Si les feux provoqués par l’homme sont bien connus, l’usage des pesticides l’est un peu moins en forêt amazonienne. Pourtant, le phénomène fait rage depuis des années par voie des airs, une méthode utilisée par les agroindustriels pour échapper au contrôle par satellite de l’agence environnementale brésilienne.
Tuer la forêt primaire en épandant des pesticides par voie des airs, que ce soit en hélicoptère ou en avion, prend plusieurs mois : soit bien plus de temps qu’une « déforestation classique » usant d’une artillerie lourde pour faire une coupe rase, ou par la création d’incendies.
Or, depuis 2018, l’épandage de pesticides est de plus en plus souvent utilisé par les agroindustriels pour transformer petit à petit des hectares de forêt primaire en monoculture. La raison : cette méthode leur permet de passer inaperçus des satellites d’IBAMA, l’agence environnementale brésilienne.
Les pesticides utilisés sont notamment du glyphosate, du carbosulfan et du 2,4-D, un composant entrant dans la fabrication de l’agent orange, utilisé comme arme de guerre chimique durant la guerre du Vietnam, selon une enquête de Repórter Brasil et Agência Pública.
Une fois les arbres affaiblis, ils sont abattus par les agroindustriels qui peuvent ensuite semer, toujours depuis les airs, de l’herbe sur les parcelles dégarnies des anciennes forêts primaires. L’agroindustrie peut alors commencer ses cultures.
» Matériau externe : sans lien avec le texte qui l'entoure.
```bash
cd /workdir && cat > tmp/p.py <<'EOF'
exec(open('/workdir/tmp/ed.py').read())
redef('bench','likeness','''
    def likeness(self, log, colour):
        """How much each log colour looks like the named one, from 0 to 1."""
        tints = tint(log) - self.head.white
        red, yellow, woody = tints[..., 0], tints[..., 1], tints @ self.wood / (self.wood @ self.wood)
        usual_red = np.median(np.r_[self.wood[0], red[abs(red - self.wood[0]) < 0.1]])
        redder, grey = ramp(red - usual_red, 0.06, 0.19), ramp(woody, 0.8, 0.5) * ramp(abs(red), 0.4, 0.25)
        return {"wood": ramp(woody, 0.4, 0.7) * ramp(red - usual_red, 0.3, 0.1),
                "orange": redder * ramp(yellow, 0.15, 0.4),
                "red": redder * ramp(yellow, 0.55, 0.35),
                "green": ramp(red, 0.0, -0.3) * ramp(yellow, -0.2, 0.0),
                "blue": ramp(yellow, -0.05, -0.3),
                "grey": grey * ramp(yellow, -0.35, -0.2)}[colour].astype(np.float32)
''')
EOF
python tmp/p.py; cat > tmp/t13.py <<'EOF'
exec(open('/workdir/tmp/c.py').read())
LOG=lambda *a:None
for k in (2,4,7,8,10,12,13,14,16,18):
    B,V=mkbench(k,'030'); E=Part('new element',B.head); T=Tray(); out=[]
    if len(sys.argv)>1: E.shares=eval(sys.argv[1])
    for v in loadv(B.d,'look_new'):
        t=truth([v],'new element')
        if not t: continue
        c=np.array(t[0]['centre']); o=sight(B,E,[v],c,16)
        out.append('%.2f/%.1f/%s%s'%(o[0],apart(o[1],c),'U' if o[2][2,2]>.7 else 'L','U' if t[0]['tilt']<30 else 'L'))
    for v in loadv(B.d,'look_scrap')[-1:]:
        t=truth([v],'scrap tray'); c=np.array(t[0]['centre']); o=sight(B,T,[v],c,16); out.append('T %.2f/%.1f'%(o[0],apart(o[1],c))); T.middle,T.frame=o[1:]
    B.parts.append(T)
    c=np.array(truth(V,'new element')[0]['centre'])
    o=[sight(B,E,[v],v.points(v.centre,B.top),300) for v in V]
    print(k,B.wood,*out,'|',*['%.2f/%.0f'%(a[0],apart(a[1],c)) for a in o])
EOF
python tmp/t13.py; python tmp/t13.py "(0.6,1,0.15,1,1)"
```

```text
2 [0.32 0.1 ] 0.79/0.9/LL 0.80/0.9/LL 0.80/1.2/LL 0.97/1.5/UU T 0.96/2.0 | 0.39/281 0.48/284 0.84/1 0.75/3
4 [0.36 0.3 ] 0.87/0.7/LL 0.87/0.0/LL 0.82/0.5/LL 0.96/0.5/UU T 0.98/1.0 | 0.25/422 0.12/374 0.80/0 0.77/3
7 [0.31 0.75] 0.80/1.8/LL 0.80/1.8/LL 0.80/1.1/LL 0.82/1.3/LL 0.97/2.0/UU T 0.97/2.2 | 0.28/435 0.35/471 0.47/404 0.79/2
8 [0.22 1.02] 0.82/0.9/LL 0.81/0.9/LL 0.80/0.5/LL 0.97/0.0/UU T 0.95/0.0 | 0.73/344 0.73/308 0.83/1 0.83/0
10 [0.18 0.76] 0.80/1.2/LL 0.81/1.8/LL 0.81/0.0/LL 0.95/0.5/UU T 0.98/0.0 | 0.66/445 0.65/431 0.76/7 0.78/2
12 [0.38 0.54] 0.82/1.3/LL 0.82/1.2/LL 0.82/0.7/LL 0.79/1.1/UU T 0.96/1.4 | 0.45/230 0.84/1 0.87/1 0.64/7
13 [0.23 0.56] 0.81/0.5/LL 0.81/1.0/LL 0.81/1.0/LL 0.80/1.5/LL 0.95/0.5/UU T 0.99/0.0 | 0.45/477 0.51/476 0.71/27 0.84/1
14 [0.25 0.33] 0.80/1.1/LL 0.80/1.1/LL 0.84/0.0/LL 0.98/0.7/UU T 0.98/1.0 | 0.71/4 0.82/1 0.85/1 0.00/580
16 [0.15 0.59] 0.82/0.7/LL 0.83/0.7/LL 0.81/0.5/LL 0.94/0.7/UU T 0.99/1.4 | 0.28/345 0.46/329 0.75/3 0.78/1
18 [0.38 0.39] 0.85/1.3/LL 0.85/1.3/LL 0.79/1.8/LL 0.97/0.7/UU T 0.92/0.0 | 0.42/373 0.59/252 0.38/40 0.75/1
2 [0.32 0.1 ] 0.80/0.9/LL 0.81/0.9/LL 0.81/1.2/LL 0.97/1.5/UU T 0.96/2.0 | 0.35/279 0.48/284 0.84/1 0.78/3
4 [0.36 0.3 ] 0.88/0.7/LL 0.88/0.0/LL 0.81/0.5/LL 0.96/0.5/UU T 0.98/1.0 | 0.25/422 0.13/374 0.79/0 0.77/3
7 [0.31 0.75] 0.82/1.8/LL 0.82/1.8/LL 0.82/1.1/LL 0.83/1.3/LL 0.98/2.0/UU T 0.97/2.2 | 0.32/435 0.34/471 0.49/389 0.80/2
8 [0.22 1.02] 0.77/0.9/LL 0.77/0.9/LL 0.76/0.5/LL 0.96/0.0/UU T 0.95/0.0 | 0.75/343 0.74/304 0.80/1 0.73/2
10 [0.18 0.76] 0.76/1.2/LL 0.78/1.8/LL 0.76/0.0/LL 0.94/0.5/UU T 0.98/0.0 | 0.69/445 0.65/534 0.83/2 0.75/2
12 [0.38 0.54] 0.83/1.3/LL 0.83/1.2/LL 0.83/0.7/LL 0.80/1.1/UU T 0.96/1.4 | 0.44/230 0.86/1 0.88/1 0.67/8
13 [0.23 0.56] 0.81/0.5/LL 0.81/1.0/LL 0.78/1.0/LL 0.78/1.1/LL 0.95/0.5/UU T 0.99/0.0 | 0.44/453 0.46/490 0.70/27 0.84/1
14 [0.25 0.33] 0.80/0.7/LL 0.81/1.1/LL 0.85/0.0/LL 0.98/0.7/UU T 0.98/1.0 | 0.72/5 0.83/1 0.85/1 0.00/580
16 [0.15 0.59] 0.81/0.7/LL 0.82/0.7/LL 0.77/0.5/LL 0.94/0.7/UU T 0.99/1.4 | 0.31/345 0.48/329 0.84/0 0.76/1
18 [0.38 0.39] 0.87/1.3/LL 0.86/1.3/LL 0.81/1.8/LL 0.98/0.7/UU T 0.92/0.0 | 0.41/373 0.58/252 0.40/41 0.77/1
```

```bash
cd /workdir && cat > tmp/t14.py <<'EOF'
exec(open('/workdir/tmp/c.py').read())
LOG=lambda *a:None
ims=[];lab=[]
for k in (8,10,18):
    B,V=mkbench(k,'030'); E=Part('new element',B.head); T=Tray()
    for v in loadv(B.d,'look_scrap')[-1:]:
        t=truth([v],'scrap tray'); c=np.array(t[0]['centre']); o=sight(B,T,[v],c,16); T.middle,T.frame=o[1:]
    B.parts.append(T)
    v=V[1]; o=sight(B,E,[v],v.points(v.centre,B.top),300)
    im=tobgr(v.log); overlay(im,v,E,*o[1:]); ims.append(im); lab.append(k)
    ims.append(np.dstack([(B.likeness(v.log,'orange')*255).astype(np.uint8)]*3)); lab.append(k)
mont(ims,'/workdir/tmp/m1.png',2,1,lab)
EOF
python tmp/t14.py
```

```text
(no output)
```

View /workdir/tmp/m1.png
« Dégrader volontairement des forêts par les pesticides est une agression majeure pour l’environnement. L’herbicide 2,4D, par exemple, est capable de tuer de grands arbres, et l’insecticide carbosulfan est hautement toxique. Les animaux mangeront des feuilles et des fruits empoisonnés de la forêt [pendant que la végétation meurt]. Et c’est également très dangereux pour la santé de quiconque se trouvant à proximité lorsque les pesticides sont épandus », a expliqué Eduardo Malta, biologiste à l’ONG Instituto Socioambiental (ISA), à Mongabay.
Pour effacer les preuves, les bidons des pesticides sont souvent jetés dans la forêt primaire, empoisonnant petit à petit d’autres parcelles de forêt primaire. Malheureusement, les autorités brésiliennes manquent de moyens pour endiguer le fléau.
La majorité des amendes infligées aux agriculteurs ne sont jamais réglées, créant un sentiment d’impunité. En cause : le manque de moyens d’IBAMA. Selon le site d’information Mongabay, les agents de terrain n’étaient que 519 pour couvrir les six biomes brésiliens en 2019, contre 1 311 en 2010, dernière année durant laquelle a pu procéder à de nouveaux recrutements.
IBAMA souhaiterait que le gouvernement brésilien participe à l’éducation et à la sensibilisation des agriculteurs sur cette problématique cruciale. Mais la politique menée par Bolsonaro, en faveur de l’agroindustrie, fait craindre le pire aux protecteurs de la forêt amazonienne, qui risque d’atteindre prochainement un point de bascule et transformer ce riche écosystème, crucial à l’équilibre du système-Terre, en désert aride.